On peut aussi s’interroger sur la destination de ces sommes. Selon le ministre des comptes publics l’essentiel serait consacré aux augmentations des enseignants, on attend d’en savoir plus. Mais avec quelle pérennité ? Quelle sera la part d’une augmentation durable comme la grille indiciaire et des augmentations ponctuelles comme les indemnités et les primes qui pourraient être remises en cause ensuite ?
De même le fonds de 500 millions destinés à l’innovation semble bien flou. Tout comme bien d’autres (autonomie, projet,…) l’innovation fait partie des mots piégés du débat sur l’École.
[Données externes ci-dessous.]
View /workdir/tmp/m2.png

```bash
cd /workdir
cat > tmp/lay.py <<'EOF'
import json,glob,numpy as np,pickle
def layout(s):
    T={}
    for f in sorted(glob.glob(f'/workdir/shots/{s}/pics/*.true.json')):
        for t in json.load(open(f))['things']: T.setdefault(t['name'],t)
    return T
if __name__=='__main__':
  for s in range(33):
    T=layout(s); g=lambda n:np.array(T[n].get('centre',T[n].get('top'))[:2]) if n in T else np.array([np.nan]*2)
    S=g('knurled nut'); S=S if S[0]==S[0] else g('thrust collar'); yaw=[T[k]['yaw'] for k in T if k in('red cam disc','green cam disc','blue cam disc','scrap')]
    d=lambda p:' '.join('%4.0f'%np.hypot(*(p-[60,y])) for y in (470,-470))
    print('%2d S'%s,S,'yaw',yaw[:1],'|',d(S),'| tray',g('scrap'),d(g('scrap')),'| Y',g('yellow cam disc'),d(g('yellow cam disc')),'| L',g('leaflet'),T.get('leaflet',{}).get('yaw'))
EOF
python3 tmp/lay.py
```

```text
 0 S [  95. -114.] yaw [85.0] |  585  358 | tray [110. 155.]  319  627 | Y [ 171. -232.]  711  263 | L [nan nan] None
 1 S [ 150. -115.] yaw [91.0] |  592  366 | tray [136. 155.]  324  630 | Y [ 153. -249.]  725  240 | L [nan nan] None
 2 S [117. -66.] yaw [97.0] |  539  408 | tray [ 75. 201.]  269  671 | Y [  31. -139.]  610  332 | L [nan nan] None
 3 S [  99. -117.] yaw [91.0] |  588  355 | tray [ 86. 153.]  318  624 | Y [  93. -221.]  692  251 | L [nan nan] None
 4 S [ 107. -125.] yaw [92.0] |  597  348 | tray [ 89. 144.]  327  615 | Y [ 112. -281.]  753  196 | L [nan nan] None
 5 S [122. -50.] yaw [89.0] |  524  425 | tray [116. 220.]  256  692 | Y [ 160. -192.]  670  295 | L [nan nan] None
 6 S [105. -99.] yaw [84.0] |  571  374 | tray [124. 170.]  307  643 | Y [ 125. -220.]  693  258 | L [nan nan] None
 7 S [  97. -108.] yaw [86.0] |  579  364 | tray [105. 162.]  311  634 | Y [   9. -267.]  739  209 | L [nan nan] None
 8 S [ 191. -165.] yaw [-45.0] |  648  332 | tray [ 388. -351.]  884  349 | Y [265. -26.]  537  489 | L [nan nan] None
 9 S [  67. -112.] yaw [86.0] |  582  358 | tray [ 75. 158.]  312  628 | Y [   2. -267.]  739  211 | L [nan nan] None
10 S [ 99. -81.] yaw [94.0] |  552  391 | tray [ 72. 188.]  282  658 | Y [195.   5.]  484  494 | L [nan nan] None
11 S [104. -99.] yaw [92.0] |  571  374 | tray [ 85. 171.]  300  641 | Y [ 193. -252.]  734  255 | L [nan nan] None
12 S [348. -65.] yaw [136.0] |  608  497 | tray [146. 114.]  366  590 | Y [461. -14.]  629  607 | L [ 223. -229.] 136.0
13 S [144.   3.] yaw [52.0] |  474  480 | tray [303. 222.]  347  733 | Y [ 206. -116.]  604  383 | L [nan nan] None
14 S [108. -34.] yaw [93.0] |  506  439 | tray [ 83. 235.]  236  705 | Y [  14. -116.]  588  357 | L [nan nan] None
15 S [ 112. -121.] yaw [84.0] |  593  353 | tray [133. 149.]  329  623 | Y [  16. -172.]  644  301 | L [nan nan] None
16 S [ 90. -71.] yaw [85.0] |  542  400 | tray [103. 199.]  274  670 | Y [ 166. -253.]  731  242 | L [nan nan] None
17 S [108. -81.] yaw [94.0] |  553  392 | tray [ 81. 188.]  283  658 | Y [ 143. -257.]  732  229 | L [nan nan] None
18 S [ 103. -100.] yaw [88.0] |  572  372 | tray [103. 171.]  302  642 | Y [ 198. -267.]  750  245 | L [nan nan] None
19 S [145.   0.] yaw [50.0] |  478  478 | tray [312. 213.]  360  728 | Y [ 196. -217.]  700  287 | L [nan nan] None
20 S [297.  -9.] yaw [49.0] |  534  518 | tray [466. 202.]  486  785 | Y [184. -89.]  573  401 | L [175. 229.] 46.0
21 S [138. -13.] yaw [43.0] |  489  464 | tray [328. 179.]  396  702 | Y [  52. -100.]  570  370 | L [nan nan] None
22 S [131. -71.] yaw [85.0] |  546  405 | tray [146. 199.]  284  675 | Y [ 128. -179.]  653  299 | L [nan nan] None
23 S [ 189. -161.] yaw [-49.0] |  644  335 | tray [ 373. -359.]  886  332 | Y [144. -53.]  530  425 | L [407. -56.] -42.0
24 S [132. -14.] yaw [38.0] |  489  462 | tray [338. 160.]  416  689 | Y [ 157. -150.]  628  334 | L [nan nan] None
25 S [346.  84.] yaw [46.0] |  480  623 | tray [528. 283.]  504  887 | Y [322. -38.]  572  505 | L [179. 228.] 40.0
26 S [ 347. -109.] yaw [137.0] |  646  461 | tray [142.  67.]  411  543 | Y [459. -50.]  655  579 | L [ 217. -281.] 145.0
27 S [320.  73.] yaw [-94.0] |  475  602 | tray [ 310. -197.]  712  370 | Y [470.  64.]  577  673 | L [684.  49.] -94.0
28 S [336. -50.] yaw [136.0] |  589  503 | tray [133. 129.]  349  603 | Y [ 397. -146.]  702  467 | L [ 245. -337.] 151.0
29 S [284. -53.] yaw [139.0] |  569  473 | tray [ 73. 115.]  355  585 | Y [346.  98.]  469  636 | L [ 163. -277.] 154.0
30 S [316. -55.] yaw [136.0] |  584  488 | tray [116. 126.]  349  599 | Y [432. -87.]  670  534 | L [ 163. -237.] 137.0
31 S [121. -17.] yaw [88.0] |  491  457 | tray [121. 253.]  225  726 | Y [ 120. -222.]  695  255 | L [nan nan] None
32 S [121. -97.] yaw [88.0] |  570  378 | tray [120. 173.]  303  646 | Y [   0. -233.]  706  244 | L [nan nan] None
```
S’agit-il de favoriser des projets collectifs destinés à lutter contre les inégalités ou à simplement mettre en avant quelques initiatives médiatisées ? Comment peut-on inciter à l’expérimentation sans dévaloriser la pédagogie « ordinaire » et que la profession ne se sente culpabilisée ?
Précarité et précaires
La première rentrée du nouveau ministre donne lieu à une belle astuce communicationnelle : présenter comme « héroïque », le fait de résoudre une situation que le gouvernement dans lequel on évolué a en grande partie créé.

On a donc recruté des vacataires dans des job dating médiatisés. Cela a suscité l’indignation même si on a oublié que cela se faisait depuis des années dans le secret des bureaux du rectorat.
Lors de sa conférence de rentrée le 25 aout le ministre a annoncé aussi un plan de titularisation ou d’intégration des contractuels avec notamment un concours spécifique. Les recalés et ceux placés sur liste complémentaire aux concours d’enseignement de juin apprécieront.
Procéder ainsi n’est pas nouveau et peut se justifier dans l’urgence mais doit être questionné quand cela se fait pour compenser la faiblesse des recrutements. On peut aussi légitimement se demander si cela ne s’inscrit pas dans un mouvement plus large de remise en cause du statut de la fonction publique.
Quoi qu’il en soit, les vacataires et contractuels vont construire et acquérir (dans la douleur) des compétences qu’il faudra reconnaitre et valoriser. Pour l’instant, la formation qui leur est proposée semble bien indigente même si auparavant il n’y avait pas de formation du tout…
On peut espérer aussi qu’ils ne subiront pas l’agressivité de leurs collègues. Ce n’est pas les contractuels qu’il faut blâmer mais la précarité !
La seule chose positive qu’on peut retenir de cet épisode c’est que « enseigner est un métier qui s’apprend » devient enfin une évidence au sein de la profession et peut être demain dans l’opinion publique.
« Réparer l’École » ?

Quand il est redevenu Ministre de l'Éducation après l'épisode Allègre, Jack Lang a réuni l'ensemble de ses conseillers et ses premiers mots ont été : « J'ai été nommé pour pisser sur les braises… ». Toute ressemblance avec une situation actuelle n’est pas fortuite.
Dans Libération du 26 aout, Pap Ndiaye est présenté comme celui qui veut «réparer l’École». La question inévitable est : mais qui l’a cassée ? Cette expression est une critique implicite de la politique de Blanquer. Même si, comme nous l’avons évoqué, les tensions et les dysfonctionnements sont le produit de l'histoire et de la culture de la société française ainsi que d'une somme de renoncements, d'erreurs, d'effets pervers bien plus qu'un projet cohérent de destruction. Même s’il est tentant de voir un complot néo-libéral derrière chaque action.
"Réparer" est-il le bon verbe ? Il ne s'agit pas de revenir à l’état antérieur d’une école d'antan largement mythifiée comme le propose les réactionnaires auxquels sont malheureusement sensibles de nombreux collègues. Il s'agit de faire mieux.
Mais pour ça il faut déjà reconstruire la confiance et cela se paie. On ne modifie pas un système avec des acteurs qui vont mal... Et on ne le fait pas verticalement mais dans une vraie démarche collective et pragmatique.
Mais alors , quelle serait la marge de manœuvre pour Ndiaye face à un Macron toujours aussi jupiterien, idéologique, omnipotent et omniprésent ?
Ce n’est pas le moindre des défis pour le ministre de l’Éducation.